Prior law terminated CCEDA's authority to perform this function on July 1, 2013, but the act eliminates this sunset date, thus requiring CRDA to perform the function indefinitely.
By law, a person, business, nonprofit organization, or state or local agency applying to a state agency or authority for funds must submit a copy of its application, along with supporting documents, to OPM. The act requires that a copy of the application also go to CRDA, which like OPM, has up to 90 days to provide written recommendations to the funding entity.
The agency cannot spend funds until it receives these recommendations or after 90 days from the application date, whichever is sooner. It does not have to implement the recommendations, but must explain to CRDA in writing why a spending decision is inconsistent with them.
§§ 13 & 14— PROJECT ANALYSIS
The act requires CDRA to determine the financial feasibility of proposed development and redevelopment projects, which under the act can be implemented anywhere in Hartford. In determining a project's feasibility, CRDA must consider proper planning, engineering, siting, construction and operational costs, and revenue and expense projections.
Monitoring and Evaluation
The act transfers CCEDA's monitoring duties to CRDA, but also expands them to include all projects in the capital region, regardless of whether CRDA funded them.

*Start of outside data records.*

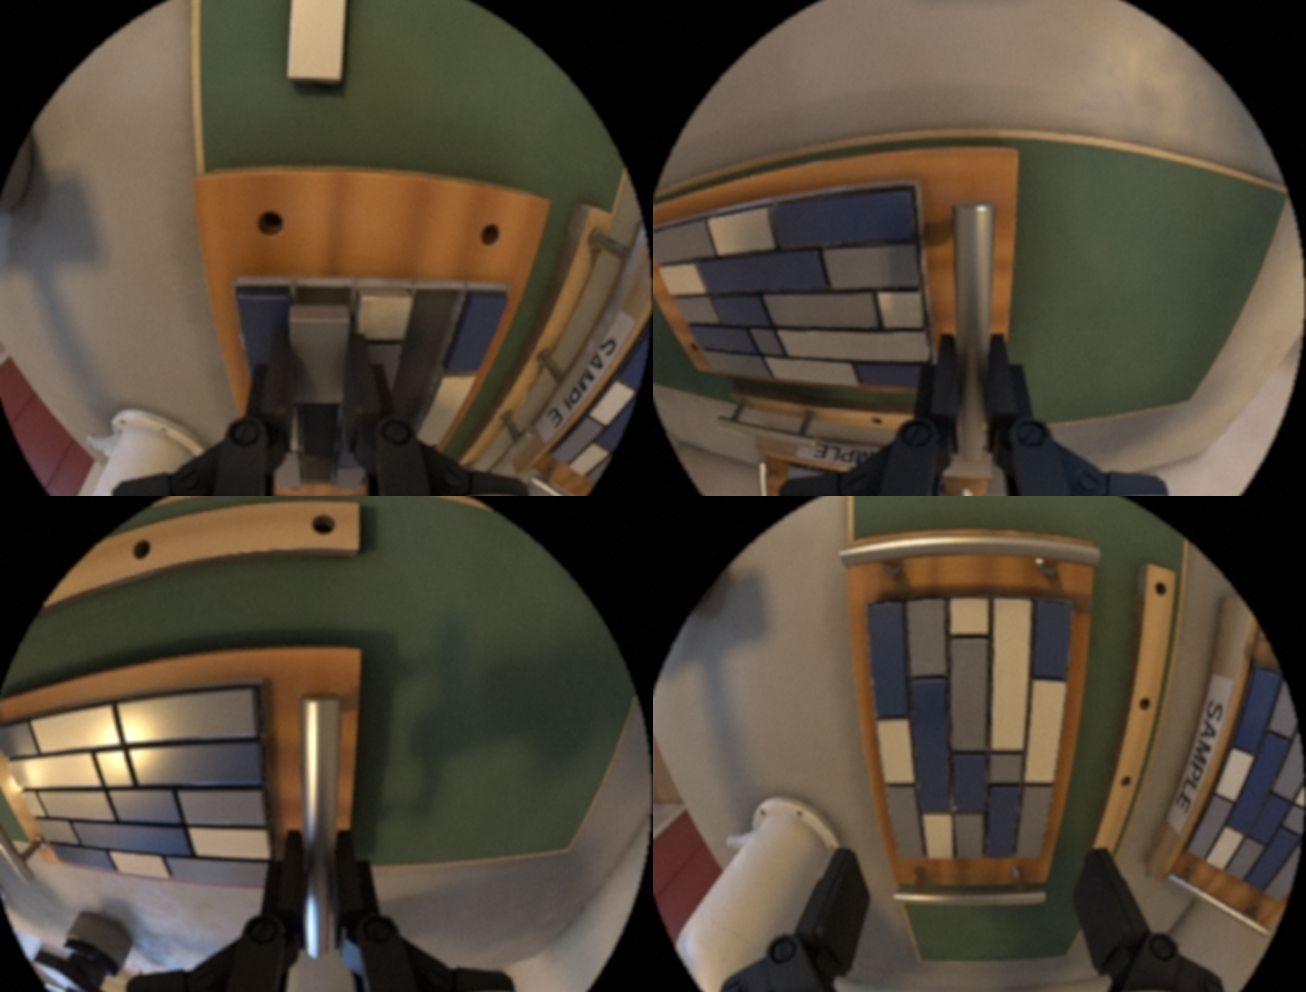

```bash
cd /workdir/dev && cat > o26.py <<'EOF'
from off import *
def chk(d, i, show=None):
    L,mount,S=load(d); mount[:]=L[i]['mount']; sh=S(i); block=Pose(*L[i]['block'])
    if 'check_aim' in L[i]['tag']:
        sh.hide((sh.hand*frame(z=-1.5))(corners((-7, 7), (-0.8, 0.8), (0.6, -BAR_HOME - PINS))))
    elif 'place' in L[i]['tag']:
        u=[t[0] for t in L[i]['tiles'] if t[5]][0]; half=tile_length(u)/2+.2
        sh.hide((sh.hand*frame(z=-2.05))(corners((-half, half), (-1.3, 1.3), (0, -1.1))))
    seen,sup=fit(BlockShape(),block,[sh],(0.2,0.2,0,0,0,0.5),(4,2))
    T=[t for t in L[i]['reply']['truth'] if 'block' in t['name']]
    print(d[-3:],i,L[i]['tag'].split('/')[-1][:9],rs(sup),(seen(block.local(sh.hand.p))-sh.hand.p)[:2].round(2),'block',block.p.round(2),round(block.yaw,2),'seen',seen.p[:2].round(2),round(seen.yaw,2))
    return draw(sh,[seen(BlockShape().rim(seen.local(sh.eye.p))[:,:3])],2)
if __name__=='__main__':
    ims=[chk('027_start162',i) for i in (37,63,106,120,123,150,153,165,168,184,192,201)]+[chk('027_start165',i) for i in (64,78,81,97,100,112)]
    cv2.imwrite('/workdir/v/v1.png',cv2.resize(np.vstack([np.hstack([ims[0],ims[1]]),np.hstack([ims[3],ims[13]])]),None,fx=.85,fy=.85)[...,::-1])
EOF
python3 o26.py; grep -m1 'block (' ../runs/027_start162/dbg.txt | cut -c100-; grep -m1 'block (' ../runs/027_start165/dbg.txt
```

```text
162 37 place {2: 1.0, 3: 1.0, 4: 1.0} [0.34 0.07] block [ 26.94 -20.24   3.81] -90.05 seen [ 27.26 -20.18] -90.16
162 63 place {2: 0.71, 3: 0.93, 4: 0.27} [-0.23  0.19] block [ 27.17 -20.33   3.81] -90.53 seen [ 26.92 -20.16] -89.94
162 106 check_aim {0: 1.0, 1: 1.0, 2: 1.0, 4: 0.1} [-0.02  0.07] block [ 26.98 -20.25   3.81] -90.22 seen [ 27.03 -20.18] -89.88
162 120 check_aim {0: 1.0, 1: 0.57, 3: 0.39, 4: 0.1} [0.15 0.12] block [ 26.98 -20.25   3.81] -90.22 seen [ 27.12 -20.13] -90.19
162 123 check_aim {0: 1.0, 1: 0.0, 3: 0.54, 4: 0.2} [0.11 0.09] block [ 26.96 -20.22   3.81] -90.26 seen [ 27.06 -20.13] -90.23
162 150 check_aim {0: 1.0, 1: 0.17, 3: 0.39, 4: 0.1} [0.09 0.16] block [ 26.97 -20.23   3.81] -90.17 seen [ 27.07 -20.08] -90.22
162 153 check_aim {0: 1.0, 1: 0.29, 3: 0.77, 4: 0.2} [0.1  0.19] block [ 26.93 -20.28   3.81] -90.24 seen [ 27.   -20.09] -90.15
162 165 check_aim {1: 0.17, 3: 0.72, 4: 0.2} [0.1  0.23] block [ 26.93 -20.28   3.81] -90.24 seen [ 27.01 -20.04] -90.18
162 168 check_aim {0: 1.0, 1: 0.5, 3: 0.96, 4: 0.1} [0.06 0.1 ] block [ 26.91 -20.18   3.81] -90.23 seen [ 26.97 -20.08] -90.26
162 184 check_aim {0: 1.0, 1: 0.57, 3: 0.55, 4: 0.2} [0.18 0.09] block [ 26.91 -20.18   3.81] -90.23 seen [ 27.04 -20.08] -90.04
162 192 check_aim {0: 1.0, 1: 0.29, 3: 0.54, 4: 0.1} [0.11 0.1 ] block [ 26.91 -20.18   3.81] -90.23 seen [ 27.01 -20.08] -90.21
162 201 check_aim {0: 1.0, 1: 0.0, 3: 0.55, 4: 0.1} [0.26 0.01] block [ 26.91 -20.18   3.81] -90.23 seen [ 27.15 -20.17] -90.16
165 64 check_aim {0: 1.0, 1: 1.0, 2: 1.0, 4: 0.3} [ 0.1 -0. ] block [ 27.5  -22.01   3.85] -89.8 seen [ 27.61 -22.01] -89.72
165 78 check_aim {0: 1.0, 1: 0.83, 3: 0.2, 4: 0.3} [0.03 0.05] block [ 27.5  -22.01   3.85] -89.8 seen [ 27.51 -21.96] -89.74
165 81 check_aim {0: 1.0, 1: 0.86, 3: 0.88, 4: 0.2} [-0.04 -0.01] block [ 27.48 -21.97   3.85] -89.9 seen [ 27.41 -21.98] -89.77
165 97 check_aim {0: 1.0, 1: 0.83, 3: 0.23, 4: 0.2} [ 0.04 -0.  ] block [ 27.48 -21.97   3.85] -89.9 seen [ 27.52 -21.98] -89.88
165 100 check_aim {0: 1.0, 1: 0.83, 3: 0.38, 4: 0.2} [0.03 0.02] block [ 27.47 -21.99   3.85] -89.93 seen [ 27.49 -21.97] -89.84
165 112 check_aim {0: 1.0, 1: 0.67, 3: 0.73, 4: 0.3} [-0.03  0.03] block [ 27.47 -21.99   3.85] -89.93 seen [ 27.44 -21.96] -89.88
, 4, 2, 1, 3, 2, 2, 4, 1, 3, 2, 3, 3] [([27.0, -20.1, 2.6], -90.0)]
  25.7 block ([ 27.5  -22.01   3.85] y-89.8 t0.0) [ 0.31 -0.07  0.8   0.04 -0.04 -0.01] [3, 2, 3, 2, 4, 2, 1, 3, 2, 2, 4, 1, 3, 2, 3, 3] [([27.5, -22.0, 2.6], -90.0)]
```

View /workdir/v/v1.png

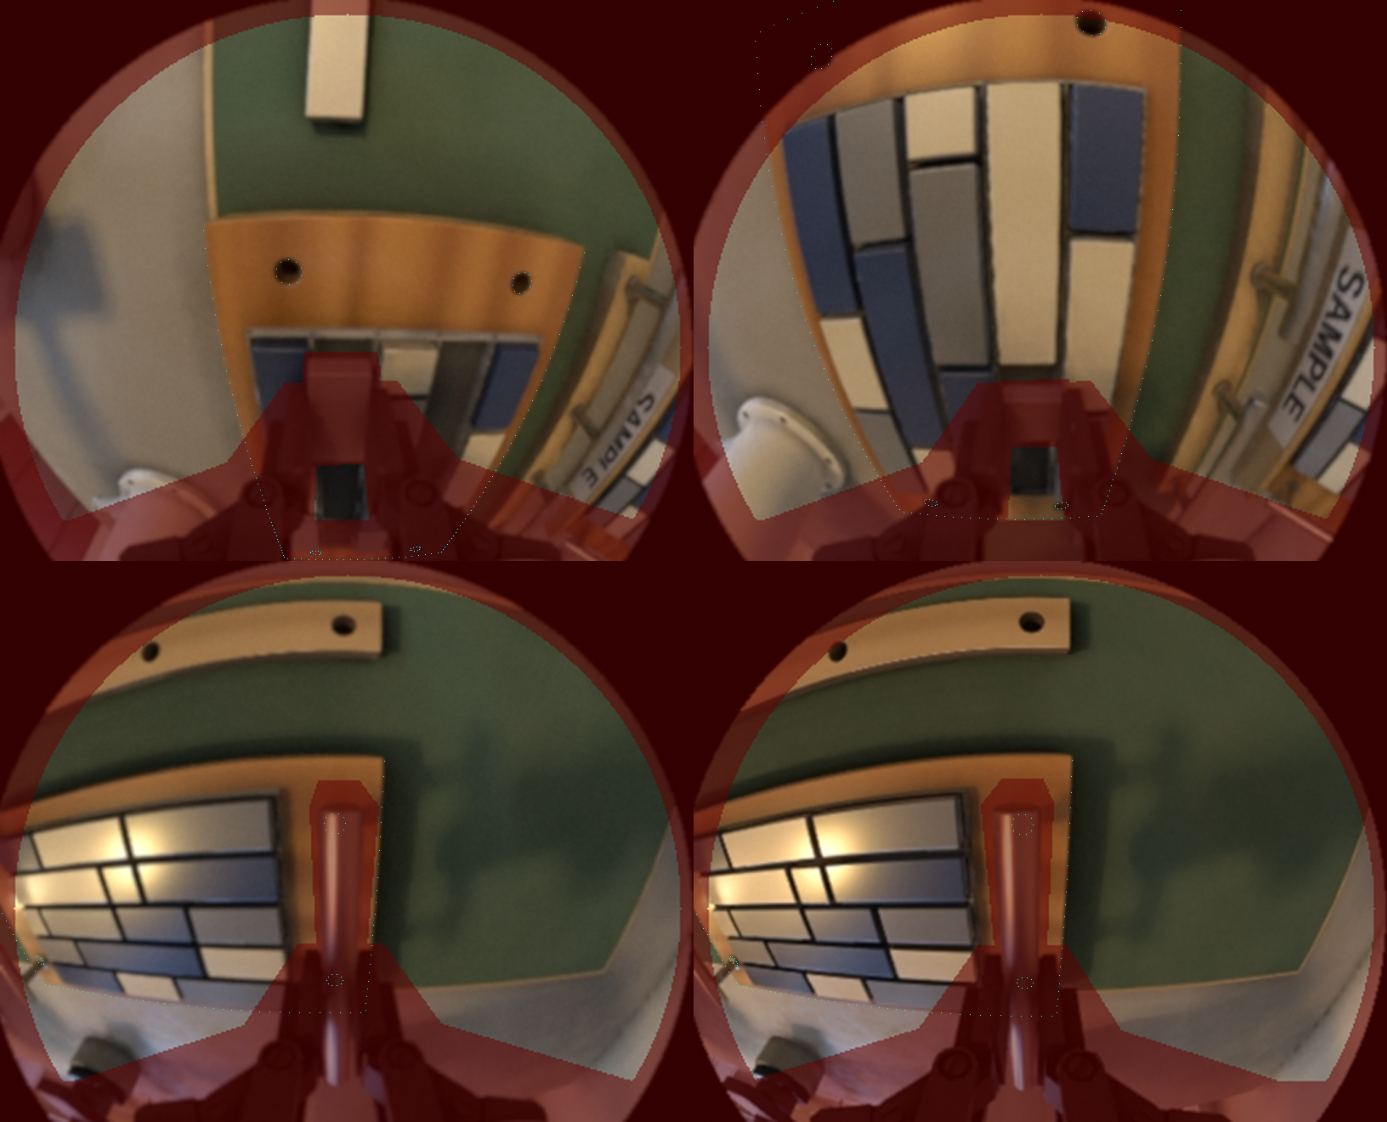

The act also transfers CCEDA's contract compliance duties to CRDA and extends them to more facilities. Prior law required CCEDA to designate a contract compliance officer to monitor the operations of the convention center, the convention center hotel, and their related parking facilities. The act extends these duties to any facility CRDA controls or manages.
CRDA must also review and evaluate capital city projects and any other project in the capital region that it financed. Like CCEDA under prior law, CRDA must determine (1) how many jobs each project created or expects to create, (2) the cost per job, (3) the value of private investment, (4) the number of new businesses stimulated and the jobs they created, and (5) the effects on tourism. The act also requires CRDA to measure increases in downtown Hartford's housing supply.
§ 14 — REPORTING
The act similarly transfers CCEDA's reporting duties to CDRA, but expands them to include any project in the capital region in which CRDA has been involved. Consequently, CRDA must report annually by September 28 (90 days after the fiscal year begins), to the governor; Finance, Revenue and Bonding Committee; and state auditors on its finances, procurements, and employment. Among other things, the report must describe each project, its location, and the amount CRDA spent on construction.
CRDA must also report annually on the status of the Adriaen's Landing project.
§§ 10 & 11 — ADMINISTRATIVE SUPPORT AND SERVICES
The act reassigns the responsibility for providing various administrative and support services. Prior law allowed the OPM secretary to provide a range of administrative and support services to CCEDA through a memorandum of understanding (MOU) between the secretary and the authority. The act transfers this authority to the DECD commissioner.
Under prior law, an MOU could specify the administrative and support services that OPM would provide to CCEDA and how CCEDA would reimburse OPM. The MOU could also address contracts and accounts and specify how the management of the convention center and stadium facility (i. e. , Rentschler Field) would be coordinated. The act expands the range of facilities to include other sports, exhibition, and coliseum facilities.
Prior law allowed the OPM secretary and CCEDA to provide financial management and construction services to the Connecticut Center for Science and Exploration. The act transfers this duty to CRDA only.
PA 12-189, An Act Authorizing Bonds of the State for Capital Improvements, Transportation, and Other Purposes, authorizes up to $60 million in bonds for CRDA to encourage new housing in downtown Hartford.